Machine Learning techniques, such as Support Vector Machines (SVMs), have long been used in Computer Vision. In recent years, deep learning-based methods have been increasingly applied in many areas, achieving outstanding performance in various problem cases, such as:
- Image Classification: Assigning an image to one or more categories to make decisions about the image as a whole –for example, determining whether a workpiece is damaged or identifying the type of vehicle in the image.
- Object Detection: Recognizing and locating (multiple) objects and people in images into so-called rectangular “bounding boxes.” This allows positions of objects in the image to be mapped to real-world positions and objects to be counted.
- Image Segmentation: Assigning pixel-accurate areas of the image to specific categories, enabling the recognition of entire areas and polygons in the image, such as where a road runs and where the sidewalk begins.

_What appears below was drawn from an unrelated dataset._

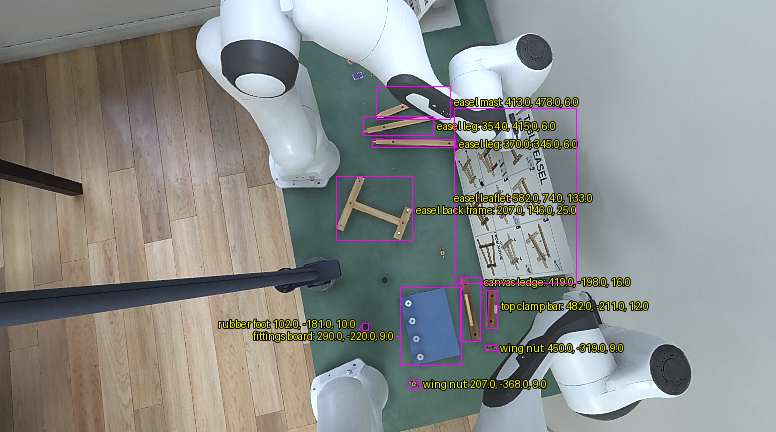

How do humans see the world?
Human vision is very powerful, effortlessly recognizing various objects, shapes, movements, and faces. While the structure of the human eye and the process of light capture are well-researched, the interpretation of these sensory perceptions primarily occurs unconsciously. The brain processes many non-linear and relative relationships.
Figure 2: An example of human image processing ability using an optical illusion: Although fields A and B have exactly the same brightness, the human brain perceives field B as significantly brighter (relative correlation).
The preceding Figure 2 illustrates such a relative relationship, highlighting the challenge for computer-based image processing programs. Fields A and B have the same brightness, and thus the same pixel values for a computer. However, the human brain perceives Field B as brighter because it focuses more on the comparison with neighboring fields than on absolute values. Such effects and others, like Gestalt laws, which describe rules in the perception of related elements and are especially important in UI/UX design, do not need to be explicitly considered in image processing programs to achieve good results. However, they can serve as inspiration for the development of new methods and for better understanding and analyzing existing procedures when aiming to replicate the performance of human vision.
Machine image processing
To process images with computer programs, primarily matrix-like data structures are used. For color images processed in the RGB color space, for example, the matrices consist of the dimensions W, H, and C. W and H represent the position of the pixels in the width and height of the image, and C describes the color intensity of the pixels for the colors red, green, and blue.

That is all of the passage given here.